El marqués lo mandó construir como medio de paso para los trabajadores agrícolas de la finca, además de facilitar las actividades cinegéticas en ese entorno. Como recuerdan desde Hispania Nostra, se este modo se superaban las limitaciones hasta entonces inevitables ya que «se realizaba el paso por los vados cuando el río lo permitía o las grandes barcas que cruzaban constantemente el río, (al menos hay documentadas tres barcazas en este tramo del río desde el siglo XVII). Seguramente, la construcción de un puente propio, eximiera al marqués del pago de impuestos por el cruce del río, lo que es hoy la hipótesis más aceptada».

Como también detallan en su informe, «actualmente el deterioro se ha acelerado a raíz de las inclemencias del tiempo de los últimos años y el completo abandono. Apenas quedan tablas de madera en buen estado, y el crecimiento descontrolado de un árbol cercano amenaza la estabilidad de los tensores sobre los que se sujeta la estructura. Las dos torres de ladrillo sobre las que se asienta el puente están casi desaparecidas por amenazar ruina o por haber sido engullidas por la maleza. Los hitos con inscripciones han sido vandalizados en numerosas ocasiones, encontrándose actualmente cubiertas en parte por grafitis. La estructura de ladrillo que hace de jamba de acceso al puente, que sustenta los hitos conmemorativos y que cierra el puente mediante una reja, está a punto de venirse abajo».

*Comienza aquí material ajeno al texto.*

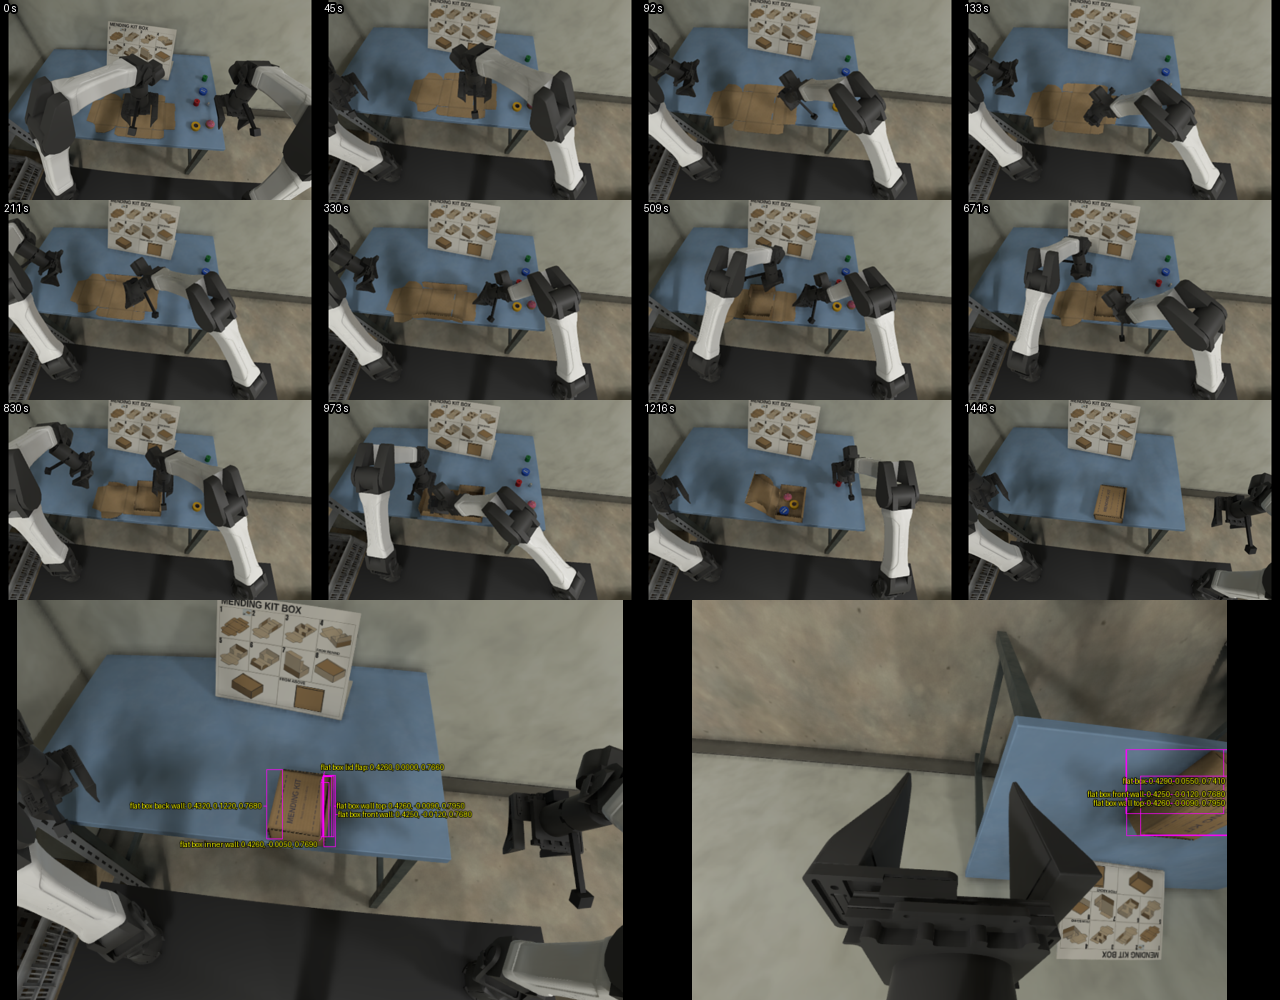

Inciden desde Hispania Nostra en una amenaza aún más reciente: «Para incrementar el deterioro, tras la venta de los terrenos colindantes, la empresa propietaria decidió hacer suyo el camino de servidumbre de acceso levantando una alambrada e impidiendo el total acceso al puente. Dicha alambrada ha sido retranqueada, pero los tractores de la empresa agrícola realizaron varias pasadas por encima de la torre que hace de tensor de los cables de acero para nivelar el terreno para el tránsito de maquinaria agrícola pesada, contribuyendo enormemente al deterioro y desaparición de la estructura. Se ha intentado mediar entre el ayuntamiento y el propietario y nunca se ha llegado a una expropiación forzosa ni a una obligación por parte del propietario a mantener el mismo».